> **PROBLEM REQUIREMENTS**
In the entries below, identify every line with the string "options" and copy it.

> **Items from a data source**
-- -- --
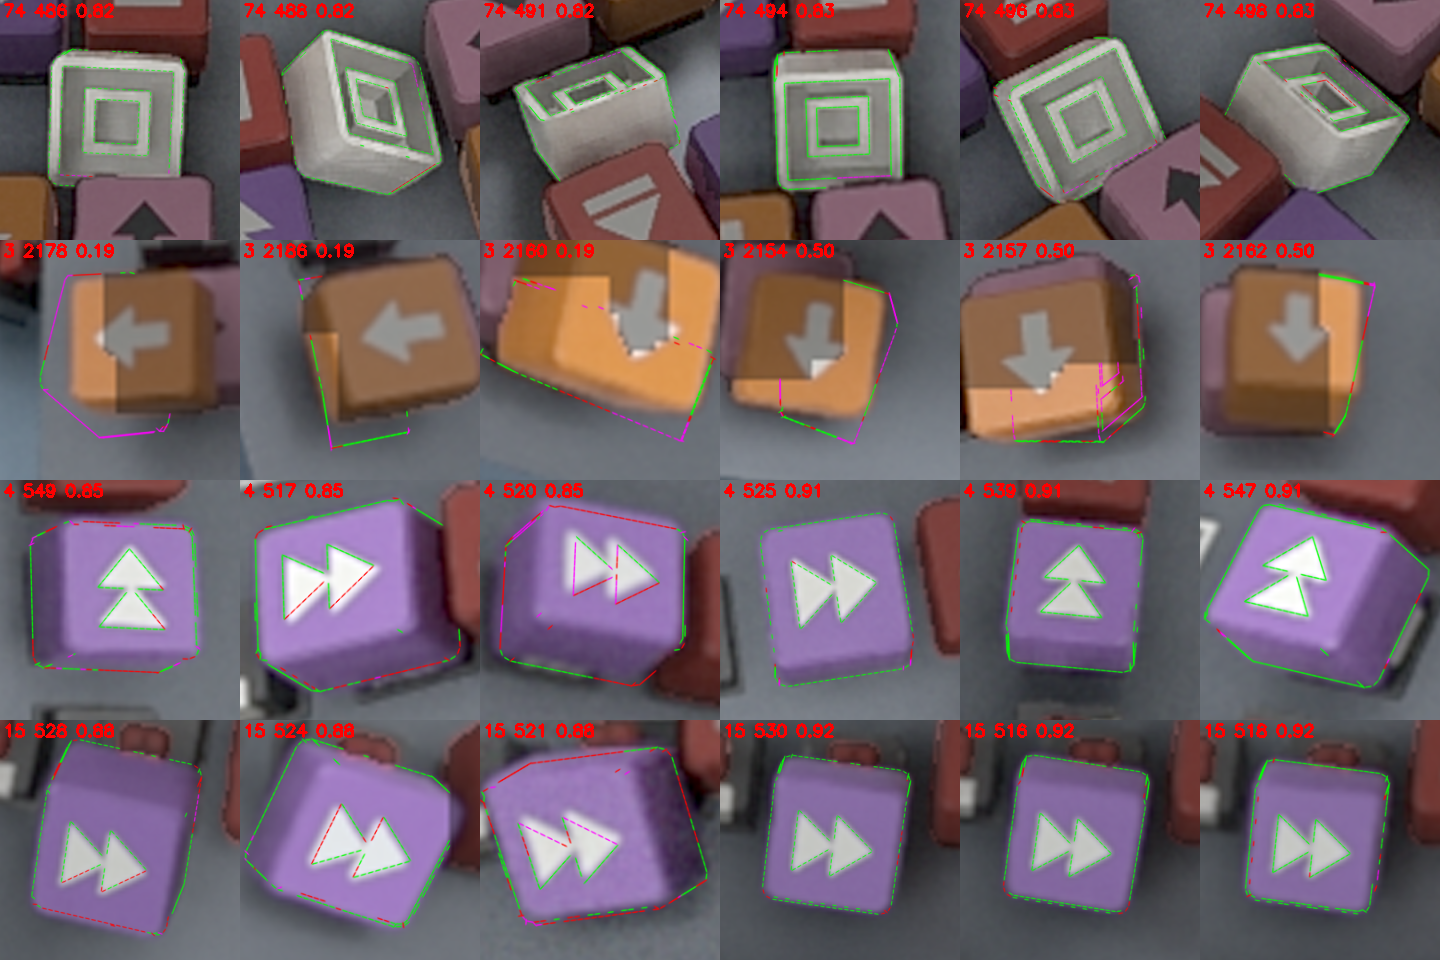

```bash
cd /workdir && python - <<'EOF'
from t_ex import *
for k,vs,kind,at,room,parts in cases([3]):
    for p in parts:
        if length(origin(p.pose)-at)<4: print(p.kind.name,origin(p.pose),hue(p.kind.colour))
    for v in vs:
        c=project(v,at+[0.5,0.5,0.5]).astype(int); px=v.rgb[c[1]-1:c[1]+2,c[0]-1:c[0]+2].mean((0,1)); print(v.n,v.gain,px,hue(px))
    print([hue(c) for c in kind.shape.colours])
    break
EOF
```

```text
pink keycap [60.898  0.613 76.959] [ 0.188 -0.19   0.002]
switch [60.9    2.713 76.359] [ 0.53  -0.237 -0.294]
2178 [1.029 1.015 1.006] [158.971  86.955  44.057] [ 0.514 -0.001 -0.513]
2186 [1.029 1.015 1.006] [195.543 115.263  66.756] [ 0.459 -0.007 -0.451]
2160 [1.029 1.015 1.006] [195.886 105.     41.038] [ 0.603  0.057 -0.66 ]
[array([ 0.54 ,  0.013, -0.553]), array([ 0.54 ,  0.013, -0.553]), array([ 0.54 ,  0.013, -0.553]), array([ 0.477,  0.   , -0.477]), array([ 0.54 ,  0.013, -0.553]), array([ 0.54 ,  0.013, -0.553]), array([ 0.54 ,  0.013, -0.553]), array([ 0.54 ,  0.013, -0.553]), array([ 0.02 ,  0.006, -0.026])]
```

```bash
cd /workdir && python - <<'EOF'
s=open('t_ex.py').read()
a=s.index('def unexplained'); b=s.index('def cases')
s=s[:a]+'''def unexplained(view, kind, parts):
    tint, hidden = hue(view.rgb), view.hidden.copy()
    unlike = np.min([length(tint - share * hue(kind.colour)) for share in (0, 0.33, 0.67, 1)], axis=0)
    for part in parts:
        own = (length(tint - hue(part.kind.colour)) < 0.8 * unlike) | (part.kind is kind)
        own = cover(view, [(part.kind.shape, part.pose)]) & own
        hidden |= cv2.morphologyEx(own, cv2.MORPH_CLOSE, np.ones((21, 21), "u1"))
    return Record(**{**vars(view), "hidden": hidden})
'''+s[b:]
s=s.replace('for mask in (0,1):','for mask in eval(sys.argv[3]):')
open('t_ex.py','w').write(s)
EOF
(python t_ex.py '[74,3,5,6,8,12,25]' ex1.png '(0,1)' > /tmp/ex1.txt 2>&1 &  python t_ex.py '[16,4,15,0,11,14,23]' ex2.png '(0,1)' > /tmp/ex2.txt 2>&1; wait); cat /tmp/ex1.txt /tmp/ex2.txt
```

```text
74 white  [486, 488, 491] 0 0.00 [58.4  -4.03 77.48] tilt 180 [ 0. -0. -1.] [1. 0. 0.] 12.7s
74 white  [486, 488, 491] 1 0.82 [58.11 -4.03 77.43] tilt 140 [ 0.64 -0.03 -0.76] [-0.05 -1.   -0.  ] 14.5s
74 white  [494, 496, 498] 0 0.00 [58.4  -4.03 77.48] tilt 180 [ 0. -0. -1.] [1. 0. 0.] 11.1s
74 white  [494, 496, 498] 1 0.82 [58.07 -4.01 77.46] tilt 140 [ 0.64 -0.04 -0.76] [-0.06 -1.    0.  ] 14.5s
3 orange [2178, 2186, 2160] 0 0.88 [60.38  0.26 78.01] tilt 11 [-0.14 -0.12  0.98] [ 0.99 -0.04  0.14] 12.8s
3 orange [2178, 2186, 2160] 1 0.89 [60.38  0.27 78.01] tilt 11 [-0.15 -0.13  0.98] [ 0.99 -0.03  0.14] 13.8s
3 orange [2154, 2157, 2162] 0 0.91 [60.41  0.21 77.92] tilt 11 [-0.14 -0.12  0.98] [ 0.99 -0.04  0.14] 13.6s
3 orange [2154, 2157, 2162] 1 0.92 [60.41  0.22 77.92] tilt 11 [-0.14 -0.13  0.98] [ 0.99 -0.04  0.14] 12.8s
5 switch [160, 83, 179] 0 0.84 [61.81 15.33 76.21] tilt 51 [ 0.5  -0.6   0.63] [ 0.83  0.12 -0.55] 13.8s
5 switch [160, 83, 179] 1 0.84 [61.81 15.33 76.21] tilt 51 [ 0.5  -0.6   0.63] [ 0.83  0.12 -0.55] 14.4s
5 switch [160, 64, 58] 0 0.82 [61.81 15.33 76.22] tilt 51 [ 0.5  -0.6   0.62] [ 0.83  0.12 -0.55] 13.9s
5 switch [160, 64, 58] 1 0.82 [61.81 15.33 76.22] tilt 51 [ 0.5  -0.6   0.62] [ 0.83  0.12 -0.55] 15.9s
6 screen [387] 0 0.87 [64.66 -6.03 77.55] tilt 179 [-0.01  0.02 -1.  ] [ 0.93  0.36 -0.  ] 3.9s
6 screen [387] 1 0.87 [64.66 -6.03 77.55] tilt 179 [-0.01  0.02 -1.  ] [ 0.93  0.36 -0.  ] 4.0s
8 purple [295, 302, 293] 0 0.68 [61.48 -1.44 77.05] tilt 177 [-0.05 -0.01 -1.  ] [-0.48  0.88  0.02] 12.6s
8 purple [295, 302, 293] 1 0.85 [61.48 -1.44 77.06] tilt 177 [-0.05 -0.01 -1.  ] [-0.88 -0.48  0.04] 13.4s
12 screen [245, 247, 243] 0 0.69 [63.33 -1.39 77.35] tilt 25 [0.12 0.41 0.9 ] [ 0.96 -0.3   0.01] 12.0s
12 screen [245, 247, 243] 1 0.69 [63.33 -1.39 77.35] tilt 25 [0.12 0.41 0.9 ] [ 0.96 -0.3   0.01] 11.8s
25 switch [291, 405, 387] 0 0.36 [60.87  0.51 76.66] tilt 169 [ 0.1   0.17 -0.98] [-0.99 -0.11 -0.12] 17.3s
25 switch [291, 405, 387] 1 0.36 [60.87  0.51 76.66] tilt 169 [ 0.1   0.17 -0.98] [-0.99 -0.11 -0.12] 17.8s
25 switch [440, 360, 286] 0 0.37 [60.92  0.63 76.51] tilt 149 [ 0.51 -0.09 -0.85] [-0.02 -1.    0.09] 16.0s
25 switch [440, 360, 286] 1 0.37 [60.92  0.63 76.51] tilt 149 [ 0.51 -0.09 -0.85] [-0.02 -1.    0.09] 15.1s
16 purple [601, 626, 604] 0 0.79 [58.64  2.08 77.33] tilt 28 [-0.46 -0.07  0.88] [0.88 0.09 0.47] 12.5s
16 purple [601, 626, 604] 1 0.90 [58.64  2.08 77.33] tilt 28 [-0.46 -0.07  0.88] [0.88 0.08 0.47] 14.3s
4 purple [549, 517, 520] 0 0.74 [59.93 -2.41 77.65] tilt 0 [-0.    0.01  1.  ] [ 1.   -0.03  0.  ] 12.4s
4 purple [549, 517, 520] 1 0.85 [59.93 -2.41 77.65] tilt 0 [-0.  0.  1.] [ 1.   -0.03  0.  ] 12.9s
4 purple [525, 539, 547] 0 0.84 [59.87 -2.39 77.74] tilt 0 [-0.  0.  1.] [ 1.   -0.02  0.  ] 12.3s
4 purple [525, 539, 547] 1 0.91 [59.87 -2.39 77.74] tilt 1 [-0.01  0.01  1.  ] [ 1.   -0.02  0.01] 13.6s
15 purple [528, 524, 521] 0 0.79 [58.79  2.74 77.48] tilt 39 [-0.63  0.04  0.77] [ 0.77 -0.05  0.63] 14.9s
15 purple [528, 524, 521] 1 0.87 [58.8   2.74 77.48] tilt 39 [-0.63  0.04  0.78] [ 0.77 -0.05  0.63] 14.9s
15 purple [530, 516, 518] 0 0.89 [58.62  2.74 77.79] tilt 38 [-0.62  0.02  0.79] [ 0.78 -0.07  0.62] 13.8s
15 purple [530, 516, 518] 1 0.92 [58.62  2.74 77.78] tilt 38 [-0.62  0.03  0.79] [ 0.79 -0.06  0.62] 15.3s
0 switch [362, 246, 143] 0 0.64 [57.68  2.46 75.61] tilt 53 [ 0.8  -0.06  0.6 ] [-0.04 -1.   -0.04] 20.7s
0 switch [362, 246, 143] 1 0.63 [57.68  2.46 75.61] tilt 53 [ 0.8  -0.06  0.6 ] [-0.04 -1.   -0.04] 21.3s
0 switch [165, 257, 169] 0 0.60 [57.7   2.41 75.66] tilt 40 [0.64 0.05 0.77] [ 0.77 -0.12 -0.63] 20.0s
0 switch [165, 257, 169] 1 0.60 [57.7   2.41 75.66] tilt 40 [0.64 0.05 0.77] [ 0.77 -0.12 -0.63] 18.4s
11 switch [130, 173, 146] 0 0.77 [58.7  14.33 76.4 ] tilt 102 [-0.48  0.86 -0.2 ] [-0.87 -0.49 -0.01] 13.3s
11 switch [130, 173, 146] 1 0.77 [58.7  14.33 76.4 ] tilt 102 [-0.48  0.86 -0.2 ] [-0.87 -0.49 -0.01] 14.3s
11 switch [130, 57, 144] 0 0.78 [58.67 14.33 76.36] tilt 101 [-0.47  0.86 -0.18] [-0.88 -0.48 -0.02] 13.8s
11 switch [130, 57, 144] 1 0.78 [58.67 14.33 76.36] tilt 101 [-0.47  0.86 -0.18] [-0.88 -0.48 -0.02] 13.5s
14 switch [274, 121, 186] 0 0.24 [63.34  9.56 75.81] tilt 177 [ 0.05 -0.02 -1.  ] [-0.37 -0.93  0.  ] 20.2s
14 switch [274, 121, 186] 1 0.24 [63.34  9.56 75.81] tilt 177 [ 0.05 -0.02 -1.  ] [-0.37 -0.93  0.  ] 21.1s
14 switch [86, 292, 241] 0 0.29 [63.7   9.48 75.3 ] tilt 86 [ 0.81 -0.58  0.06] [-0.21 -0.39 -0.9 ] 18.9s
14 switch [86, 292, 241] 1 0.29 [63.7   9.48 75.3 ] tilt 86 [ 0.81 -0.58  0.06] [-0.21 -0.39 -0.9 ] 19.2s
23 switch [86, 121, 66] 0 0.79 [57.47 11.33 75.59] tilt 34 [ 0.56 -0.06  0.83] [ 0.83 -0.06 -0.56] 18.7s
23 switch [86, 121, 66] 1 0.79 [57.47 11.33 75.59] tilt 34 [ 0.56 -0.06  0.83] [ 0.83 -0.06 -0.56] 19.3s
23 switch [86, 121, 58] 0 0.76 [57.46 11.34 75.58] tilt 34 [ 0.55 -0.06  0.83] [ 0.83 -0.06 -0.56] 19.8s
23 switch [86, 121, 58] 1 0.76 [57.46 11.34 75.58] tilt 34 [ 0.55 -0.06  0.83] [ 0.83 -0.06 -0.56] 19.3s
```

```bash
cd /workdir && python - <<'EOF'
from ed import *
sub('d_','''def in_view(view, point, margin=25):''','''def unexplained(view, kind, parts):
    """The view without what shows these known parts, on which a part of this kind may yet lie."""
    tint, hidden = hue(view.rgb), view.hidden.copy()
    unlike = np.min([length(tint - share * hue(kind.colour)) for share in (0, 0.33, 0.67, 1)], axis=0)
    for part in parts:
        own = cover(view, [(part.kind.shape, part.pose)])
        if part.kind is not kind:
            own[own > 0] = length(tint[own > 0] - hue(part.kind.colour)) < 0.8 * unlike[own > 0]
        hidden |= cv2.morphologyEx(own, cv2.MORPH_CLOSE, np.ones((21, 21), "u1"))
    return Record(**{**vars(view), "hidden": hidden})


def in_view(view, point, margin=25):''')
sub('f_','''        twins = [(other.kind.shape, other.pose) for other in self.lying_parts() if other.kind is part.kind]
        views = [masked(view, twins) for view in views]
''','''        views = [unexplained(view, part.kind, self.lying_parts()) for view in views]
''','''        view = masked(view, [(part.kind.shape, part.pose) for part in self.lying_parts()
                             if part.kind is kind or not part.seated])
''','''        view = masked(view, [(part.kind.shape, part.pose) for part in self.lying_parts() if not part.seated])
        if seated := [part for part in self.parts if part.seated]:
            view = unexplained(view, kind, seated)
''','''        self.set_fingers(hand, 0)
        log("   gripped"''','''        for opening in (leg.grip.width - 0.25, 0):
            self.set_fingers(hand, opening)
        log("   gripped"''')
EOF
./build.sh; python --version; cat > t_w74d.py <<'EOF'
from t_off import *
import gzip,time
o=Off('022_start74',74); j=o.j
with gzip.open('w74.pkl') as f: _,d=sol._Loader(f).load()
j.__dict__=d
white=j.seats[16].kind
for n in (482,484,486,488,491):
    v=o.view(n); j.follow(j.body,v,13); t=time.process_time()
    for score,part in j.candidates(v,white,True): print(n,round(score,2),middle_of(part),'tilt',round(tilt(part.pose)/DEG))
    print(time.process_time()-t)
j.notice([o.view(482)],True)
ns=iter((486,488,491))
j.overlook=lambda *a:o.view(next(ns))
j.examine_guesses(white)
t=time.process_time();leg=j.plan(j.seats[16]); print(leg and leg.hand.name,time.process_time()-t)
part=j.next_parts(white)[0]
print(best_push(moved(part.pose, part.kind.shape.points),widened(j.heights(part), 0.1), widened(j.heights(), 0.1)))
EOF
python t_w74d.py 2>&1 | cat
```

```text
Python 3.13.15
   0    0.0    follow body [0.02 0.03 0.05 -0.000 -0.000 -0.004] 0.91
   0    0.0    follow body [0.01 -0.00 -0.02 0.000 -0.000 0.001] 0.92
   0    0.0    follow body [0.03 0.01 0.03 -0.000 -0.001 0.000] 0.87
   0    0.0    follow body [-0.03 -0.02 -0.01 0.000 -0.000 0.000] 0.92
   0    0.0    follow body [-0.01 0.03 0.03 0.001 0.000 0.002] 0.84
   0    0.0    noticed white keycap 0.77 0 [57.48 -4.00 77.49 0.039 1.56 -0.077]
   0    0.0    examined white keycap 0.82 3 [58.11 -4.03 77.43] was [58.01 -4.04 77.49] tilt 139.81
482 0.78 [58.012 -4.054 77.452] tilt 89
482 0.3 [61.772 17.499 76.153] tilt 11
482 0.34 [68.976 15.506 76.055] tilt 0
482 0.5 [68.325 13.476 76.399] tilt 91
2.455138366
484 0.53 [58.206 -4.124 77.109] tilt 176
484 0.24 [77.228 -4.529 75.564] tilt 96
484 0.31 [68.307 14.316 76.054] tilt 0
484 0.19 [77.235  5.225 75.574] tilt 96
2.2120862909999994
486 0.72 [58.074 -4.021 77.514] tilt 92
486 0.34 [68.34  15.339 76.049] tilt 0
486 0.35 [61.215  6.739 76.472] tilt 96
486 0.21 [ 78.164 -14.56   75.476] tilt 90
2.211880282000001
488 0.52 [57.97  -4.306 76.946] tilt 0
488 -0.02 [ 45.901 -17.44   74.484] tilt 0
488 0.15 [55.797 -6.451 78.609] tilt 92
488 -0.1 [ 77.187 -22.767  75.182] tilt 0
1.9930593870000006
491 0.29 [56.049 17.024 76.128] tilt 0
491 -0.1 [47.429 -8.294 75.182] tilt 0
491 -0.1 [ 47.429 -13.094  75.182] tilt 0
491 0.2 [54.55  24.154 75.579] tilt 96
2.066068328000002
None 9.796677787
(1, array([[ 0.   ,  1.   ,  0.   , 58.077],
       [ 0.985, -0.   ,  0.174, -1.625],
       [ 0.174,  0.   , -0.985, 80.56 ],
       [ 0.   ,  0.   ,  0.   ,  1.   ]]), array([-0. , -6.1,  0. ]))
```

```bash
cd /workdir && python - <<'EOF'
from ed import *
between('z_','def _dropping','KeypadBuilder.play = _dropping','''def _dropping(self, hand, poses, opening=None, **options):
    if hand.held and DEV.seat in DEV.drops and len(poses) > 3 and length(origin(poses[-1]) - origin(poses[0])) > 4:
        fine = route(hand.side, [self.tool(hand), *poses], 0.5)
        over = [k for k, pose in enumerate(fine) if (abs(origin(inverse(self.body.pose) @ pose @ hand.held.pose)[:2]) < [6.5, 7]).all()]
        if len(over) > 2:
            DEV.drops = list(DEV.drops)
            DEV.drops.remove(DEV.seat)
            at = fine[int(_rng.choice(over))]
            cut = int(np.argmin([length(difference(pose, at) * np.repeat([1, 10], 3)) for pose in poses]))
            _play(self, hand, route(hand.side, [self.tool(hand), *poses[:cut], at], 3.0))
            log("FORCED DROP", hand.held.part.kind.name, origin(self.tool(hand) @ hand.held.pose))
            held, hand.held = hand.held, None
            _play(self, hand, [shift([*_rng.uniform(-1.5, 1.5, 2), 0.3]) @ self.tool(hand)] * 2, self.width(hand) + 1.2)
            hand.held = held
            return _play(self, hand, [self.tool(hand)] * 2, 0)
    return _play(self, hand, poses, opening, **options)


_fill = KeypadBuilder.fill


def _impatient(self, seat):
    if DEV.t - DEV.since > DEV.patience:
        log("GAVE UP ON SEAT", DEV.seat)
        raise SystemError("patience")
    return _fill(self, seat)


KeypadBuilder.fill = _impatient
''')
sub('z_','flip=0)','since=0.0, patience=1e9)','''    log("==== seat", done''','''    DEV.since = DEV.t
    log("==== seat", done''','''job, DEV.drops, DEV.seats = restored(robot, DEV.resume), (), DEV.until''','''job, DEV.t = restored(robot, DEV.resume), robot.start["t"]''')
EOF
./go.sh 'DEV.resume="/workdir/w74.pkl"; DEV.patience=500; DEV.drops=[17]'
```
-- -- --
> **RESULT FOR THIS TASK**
between('z_','def _dropping','KeypadBuilder.play = _dropping','''def _dropping(self, hand, poses, opening=None, **options):
    return _play(self, hand, poses, opening, **options)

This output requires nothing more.